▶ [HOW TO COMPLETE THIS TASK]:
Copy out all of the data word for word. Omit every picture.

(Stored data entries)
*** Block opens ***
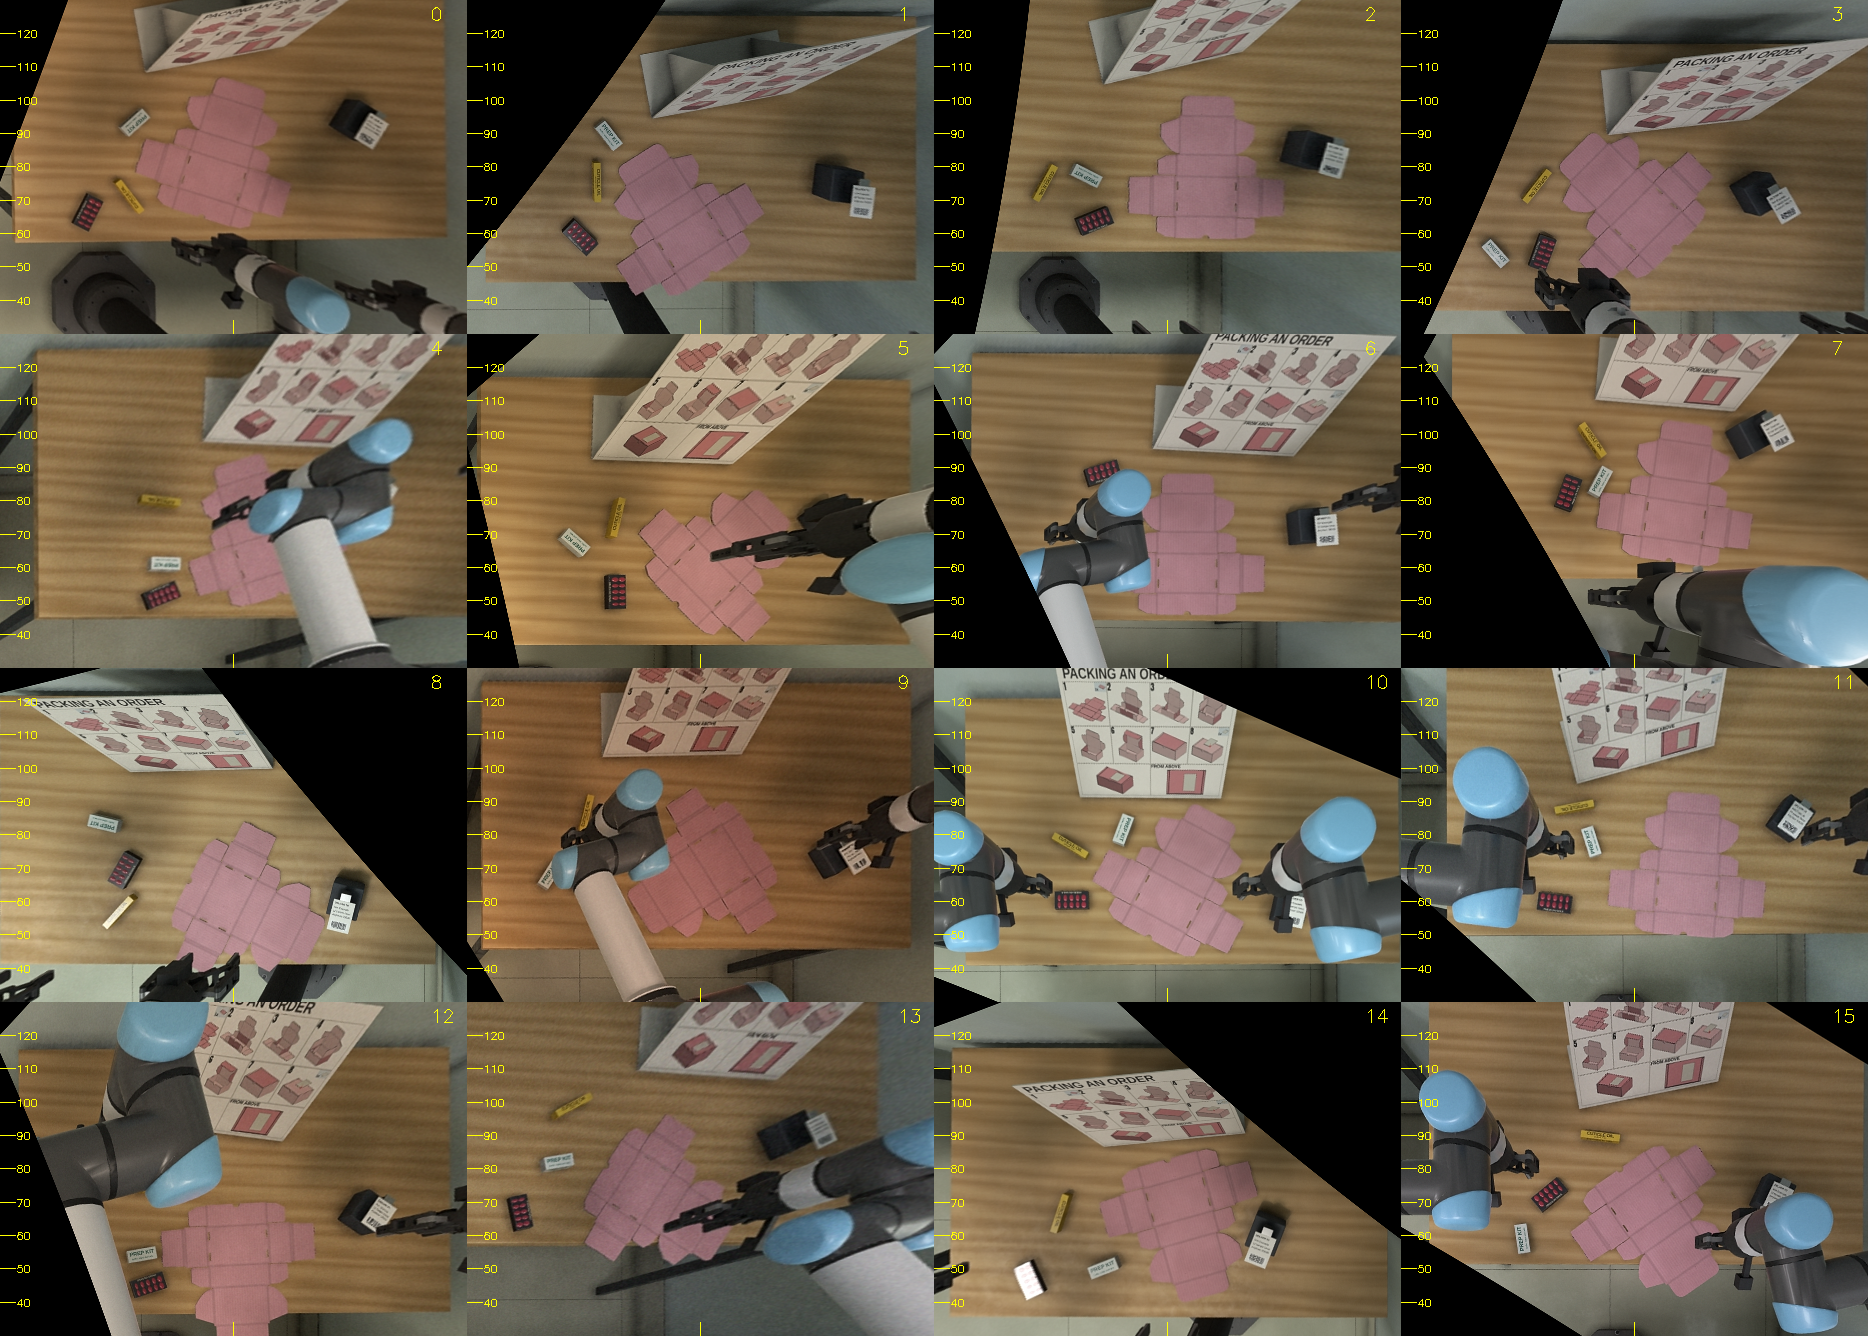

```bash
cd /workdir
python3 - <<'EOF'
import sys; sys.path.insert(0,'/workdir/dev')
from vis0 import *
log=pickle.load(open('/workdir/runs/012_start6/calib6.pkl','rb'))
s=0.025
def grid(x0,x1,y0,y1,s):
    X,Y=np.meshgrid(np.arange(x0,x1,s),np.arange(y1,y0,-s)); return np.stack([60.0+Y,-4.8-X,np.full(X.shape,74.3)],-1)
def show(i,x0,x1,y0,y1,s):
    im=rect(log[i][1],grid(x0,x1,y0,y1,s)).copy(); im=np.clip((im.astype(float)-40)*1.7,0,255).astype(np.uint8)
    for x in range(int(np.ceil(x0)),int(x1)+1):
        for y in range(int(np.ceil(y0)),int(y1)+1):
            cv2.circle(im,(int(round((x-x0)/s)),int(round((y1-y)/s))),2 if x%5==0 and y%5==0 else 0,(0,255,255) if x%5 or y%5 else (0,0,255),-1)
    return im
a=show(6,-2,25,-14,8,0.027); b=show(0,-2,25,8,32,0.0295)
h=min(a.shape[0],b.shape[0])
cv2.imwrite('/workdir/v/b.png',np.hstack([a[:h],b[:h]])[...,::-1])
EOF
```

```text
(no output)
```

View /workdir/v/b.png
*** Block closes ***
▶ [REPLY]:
```bash
cd /workdir
python3 - <<'EOF'
import sys; sys.path.insert(0,'/workdir/dev')
from vis0 import *
log=pickle.load(open('/workdir/runs/012_start6/calib6.pkl','rb'))
s=0.025
def grid(x0,x1,y0,y1,s):
    X,Y=np.meshgrid(np.arange(x0,x1,s),np.arange(y1,y0,-s)); return np.stack([60.0+Y,-4.8-X,np.full(X.shape,74.3)],-1)
def show(i,x0,x1,y0,y1,s):
    im=rect(log[i][1],grid(x0,x1,y0,y1,s)).copy(); im=np.clip((im.astype(float)-40)*1.7,0,255).astype(np.uint8)
    for x in range(int(np.ceil(x0)),int(x1)+1):
        for y in range(int(np.ceil(y0)),int(y1)+1):
            cv2.circle(im,(int(round((x-x0)/s)),int(round((y1-y)/s))),2 if x%5==0 and y%5==0 else 0,(0,255,255) if x%5 or y%5 else (0,0,255),-1)
    return im
a=show(6,-2,25,-14,8,0.027); b=show(0,-2,25,8,32,0.0295)
h=min(a.shape[0],b.shape[0])
cv2.imwrite('/workdir/v/b.png',np.hstack([a[:h],b[:h]])[...,::-1])
EOF
```

```text
(no output)
```

View /workdir/v/b.png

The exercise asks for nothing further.